When contrasted against their bullish view on the Euro we get the view that pressures in GBP/EUR will be tilted to the downside - or at best - upside pressures will remain capped.

US Dollar has Peaked

Concerning the Dollar, “we believe the USD has likely peaked,” argue Standard Chartered.

This view is an increasingly popular one and we have been reporting this stance to be increasingly prevalent with HSBC recently striking a similar tone.

“While the Fed is likely to continue hiking interest rates, we believe that policy divergence is approaching extremes,” say Standard Chartered.

Policy divergence refers to the advantage bestowed on a currency by its central bank. In this case the Dollar has been supported by the US Federal Reserve which has been pursuing a policy of raising interest rates while other banks stood still. This advantage will be lost were other central banks to start an interest rate raising cycle.

“If anything, the pivot towards reflation has been most apparent in Europe than in the US in the past two months. While the ECB continues to focus on benign core inflation at the moment, we question how long it could continue,” say Standard Chartered.

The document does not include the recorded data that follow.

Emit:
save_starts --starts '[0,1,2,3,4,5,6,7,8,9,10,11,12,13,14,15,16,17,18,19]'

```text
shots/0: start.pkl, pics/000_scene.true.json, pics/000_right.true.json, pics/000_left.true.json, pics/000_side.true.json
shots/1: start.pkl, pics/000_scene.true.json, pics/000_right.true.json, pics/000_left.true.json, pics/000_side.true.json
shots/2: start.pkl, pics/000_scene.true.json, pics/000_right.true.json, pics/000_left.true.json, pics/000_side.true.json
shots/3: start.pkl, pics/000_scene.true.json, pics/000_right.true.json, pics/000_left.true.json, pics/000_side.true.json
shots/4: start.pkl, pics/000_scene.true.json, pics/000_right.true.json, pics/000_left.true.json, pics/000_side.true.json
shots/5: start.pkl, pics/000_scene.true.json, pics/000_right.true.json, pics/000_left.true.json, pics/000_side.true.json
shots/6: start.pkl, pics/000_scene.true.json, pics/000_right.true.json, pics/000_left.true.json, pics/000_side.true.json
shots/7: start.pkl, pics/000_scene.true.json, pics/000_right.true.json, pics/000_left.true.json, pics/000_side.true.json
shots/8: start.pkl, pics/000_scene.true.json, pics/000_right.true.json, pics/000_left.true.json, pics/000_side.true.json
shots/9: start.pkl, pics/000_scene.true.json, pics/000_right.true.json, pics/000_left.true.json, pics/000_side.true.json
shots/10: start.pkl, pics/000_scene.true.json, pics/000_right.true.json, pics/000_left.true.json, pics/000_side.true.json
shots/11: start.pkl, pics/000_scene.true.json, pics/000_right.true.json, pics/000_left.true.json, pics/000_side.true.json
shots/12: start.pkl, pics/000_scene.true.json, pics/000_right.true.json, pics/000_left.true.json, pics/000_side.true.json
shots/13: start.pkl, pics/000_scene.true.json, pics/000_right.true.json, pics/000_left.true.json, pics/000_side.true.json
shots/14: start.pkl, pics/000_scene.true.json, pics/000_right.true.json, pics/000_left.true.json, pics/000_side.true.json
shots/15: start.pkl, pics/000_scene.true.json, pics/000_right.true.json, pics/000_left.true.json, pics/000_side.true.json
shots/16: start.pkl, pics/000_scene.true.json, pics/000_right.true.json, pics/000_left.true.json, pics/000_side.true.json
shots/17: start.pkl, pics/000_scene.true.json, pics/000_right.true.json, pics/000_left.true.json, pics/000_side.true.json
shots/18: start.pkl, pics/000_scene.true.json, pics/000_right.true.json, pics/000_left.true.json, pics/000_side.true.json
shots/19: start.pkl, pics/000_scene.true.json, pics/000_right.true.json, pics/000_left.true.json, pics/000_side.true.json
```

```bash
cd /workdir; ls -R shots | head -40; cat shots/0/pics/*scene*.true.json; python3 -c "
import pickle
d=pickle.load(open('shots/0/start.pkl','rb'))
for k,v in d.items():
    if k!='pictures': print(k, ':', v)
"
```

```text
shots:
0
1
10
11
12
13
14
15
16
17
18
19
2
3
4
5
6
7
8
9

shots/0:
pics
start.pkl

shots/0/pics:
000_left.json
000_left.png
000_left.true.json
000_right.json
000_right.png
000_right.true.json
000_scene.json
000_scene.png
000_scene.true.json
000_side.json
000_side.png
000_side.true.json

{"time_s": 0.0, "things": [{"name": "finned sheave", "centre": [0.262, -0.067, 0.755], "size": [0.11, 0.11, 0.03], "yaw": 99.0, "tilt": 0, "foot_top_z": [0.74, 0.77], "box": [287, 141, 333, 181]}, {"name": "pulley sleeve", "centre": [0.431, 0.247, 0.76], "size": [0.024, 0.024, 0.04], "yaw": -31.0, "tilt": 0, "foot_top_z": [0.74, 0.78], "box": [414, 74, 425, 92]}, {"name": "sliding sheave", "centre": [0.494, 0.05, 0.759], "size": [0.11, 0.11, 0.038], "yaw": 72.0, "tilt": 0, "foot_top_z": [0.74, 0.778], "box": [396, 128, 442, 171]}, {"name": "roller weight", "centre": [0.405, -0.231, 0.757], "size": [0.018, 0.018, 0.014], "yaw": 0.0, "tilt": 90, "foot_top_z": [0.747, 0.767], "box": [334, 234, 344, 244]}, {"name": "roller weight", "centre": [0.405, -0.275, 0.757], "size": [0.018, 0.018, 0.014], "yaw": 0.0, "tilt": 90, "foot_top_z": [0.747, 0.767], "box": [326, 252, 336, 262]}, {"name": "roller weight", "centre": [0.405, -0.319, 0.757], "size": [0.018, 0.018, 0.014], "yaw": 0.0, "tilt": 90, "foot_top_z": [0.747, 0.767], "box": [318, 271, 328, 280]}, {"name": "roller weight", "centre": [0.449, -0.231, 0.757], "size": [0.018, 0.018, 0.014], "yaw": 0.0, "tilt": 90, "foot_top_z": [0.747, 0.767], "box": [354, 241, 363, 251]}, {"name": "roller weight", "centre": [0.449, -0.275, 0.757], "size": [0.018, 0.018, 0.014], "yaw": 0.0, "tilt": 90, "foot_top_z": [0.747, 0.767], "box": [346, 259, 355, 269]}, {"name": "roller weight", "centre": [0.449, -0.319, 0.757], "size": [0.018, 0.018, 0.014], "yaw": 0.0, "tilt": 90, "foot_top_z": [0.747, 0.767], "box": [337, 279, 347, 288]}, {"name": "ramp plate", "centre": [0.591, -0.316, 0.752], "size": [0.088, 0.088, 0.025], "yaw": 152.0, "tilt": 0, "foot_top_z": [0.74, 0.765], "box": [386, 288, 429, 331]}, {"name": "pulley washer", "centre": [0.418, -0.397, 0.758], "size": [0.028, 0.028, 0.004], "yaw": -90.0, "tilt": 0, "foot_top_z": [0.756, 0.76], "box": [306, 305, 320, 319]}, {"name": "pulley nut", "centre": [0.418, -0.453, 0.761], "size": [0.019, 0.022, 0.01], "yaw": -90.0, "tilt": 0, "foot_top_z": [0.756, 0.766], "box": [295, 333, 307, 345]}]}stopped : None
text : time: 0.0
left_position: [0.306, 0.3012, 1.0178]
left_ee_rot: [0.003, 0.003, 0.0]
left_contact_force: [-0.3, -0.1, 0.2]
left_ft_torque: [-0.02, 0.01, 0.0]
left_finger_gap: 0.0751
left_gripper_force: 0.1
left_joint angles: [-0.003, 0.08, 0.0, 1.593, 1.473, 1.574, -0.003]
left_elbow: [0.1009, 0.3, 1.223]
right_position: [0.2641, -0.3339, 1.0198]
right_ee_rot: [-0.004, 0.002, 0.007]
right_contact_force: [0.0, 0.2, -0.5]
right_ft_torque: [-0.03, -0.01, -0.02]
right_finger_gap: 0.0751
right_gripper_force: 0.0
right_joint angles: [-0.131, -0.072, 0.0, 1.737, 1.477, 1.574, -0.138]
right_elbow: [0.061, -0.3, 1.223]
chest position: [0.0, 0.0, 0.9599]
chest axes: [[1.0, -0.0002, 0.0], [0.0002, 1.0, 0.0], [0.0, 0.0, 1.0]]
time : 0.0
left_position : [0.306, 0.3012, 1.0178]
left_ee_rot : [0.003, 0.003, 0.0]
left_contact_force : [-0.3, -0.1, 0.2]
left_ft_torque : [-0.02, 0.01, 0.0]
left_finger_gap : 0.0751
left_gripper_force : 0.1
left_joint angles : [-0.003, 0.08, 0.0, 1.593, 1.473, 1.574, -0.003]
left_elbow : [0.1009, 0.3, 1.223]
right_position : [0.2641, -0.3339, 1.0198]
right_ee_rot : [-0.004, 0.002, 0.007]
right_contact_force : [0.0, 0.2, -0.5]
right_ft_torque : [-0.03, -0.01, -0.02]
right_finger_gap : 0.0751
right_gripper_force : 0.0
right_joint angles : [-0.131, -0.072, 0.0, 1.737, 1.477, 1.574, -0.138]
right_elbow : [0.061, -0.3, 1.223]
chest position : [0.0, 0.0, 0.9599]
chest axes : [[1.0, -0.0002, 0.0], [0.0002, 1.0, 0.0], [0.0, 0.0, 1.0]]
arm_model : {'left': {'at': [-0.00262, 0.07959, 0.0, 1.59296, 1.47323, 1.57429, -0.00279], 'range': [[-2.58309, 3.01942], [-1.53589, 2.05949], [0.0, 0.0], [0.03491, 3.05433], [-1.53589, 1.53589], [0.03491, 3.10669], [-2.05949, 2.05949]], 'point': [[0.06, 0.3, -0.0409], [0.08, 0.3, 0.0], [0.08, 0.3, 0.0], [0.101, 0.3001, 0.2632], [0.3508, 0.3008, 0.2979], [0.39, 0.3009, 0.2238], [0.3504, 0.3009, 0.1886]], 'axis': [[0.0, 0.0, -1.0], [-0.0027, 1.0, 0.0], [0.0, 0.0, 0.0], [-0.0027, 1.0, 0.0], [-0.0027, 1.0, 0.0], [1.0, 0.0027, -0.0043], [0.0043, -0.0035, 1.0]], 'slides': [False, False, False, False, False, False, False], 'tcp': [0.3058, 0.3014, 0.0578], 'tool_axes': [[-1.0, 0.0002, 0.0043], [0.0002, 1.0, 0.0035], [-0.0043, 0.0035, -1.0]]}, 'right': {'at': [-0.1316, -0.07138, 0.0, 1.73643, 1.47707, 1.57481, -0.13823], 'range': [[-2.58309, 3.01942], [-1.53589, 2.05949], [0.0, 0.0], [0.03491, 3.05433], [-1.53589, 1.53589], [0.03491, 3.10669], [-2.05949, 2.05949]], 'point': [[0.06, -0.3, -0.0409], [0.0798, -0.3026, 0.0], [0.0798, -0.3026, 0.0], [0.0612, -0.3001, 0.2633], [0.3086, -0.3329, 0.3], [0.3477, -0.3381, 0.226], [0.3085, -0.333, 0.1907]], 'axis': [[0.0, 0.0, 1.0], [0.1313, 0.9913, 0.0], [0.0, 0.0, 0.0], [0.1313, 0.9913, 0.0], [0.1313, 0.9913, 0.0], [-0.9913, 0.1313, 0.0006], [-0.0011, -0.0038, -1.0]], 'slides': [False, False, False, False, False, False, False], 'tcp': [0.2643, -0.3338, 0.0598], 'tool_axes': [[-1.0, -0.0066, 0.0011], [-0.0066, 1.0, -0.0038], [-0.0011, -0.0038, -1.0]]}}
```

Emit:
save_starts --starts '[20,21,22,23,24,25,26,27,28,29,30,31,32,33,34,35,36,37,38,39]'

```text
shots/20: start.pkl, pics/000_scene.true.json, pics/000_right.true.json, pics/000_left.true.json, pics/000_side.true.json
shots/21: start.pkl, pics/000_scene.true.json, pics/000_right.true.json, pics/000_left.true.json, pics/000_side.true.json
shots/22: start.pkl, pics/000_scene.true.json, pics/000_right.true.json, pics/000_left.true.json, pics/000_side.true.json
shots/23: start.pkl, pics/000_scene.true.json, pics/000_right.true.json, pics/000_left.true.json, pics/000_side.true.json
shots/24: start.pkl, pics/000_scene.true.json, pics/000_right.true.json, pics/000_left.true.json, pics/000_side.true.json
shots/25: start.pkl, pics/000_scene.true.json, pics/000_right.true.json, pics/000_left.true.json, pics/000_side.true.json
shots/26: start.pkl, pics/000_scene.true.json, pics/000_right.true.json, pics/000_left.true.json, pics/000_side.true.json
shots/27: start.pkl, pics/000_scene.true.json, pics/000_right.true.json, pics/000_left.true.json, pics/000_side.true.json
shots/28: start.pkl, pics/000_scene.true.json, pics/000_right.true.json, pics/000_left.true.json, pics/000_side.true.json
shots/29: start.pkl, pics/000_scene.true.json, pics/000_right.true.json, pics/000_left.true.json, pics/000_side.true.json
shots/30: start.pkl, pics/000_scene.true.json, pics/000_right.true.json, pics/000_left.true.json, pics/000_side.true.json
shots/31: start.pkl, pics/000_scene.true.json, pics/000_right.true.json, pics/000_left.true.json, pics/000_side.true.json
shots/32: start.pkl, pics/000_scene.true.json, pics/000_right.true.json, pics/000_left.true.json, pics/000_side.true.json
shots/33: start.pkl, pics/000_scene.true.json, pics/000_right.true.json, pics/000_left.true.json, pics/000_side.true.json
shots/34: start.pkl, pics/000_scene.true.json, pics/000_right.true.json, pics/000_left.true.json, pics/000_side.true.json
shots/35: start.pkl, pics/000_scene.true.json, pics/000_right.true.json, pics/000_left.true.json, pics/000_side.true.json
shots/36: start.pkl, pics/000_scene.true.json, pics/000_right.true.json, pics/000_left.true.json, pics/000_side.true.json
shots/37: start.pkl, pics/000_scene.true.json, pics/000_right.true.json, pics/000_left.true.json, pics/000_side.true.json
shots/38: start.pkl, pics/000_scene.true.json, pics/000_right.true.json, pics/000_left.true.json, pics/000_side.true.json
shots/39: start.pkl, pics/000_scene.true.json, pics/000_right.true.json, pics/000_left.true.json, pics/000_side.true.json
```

Against this backdrop, analysts doubt the USD will rise strongly from here.

“Indeed, we believe that the EUR has bottomed and is set to rally further in the coming weeks and months against the USD,” say Standard Chartered.

However, seasonality is quite important for the Dollar at this time of year with past performance showing it tends to rise in May, so be wary of a Dollar comeback.

Sterling Retains Upside Momentum

Meanwhile, the British Pound retains a positive bias.

Sterling rose toward seven-month highs against the US Dollar after stronger-than-expected U.K. data eased worry over growth moderating in the months ahead.

"Manufacturing growth unexpectedly accelerated and to the strongest in 3 years in March, showing how the weak Pound remains a boon for the factory sector, making U.K. goods more affordable on the global stage. The data offered hope that Thursday’s more influential services PMI could also surprise to the upside which would keep in the conversation the notion of an early U.K. interest rate hike from rock bottom lows," says Manimbo.

So all eyes turn to Thursdays Services PMI release for fresh guidance on the economic front.